Question

Elements of group 14 used in semiconductors are:
(A) $C,Si,Ge$
(B) $Si,Ge,Sn$
(C) $Si,Ge$
(D) $B,Si,Ge$

Answer 1

Hint: The radii of gathering fourteen components are lesser than that of gathering thirteen components. This can be clarified by the expansion in the successful atomic charge and after which the expansion in the radii is less. This can be credited to the helpless protection of d and f orbitals, which increment the viable atomic charge, subsequently making the radii little.

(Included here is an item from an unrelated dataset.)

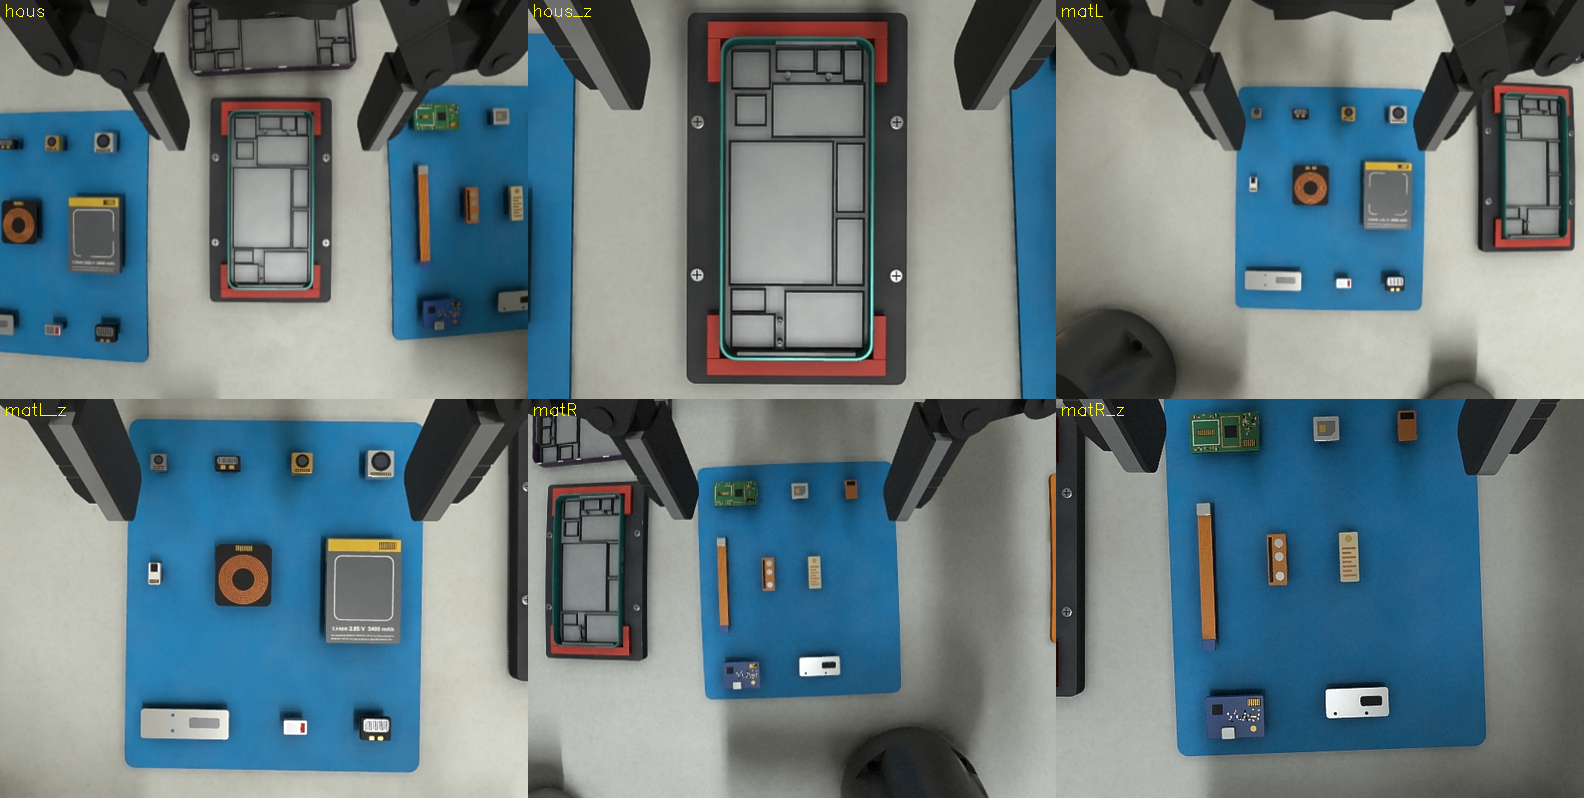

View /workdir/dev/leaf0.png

Complete answer:The radii of group fourteen components are lesser than that of group thirteen components. This can be clarified by the expansion in the viable atomic charge. The expansion in the radii from $C$ to $Si$ is extensive, after which the increment in the radii is less. This can be ascribed to the helpless protection of d and f orbitals, which increment the viable atomic charge, accordingly making the radii little. The ionization energy of group fourteen components is more noteworthy than that of group 13 components. This can be ascribed to measure. Down the group, the Ionization Enthalpy diminishes. There is a sharp reduction from $C$ to $Si$, after which the lessening is ostensible. The request is as per the following, $C > Si > Ge > Pb > Sn$. Here $Pb$ has a more prominent Ionization Enthalpy than Sn because of incapable protection of d and f orbitals.Silicon is found in the premise of every single electronic gadget. It is a semiconductor. Germanium is another component utilized in semiconductors. Ultrapure types of Ge and Si are utilized to make interpreters and semiconductors.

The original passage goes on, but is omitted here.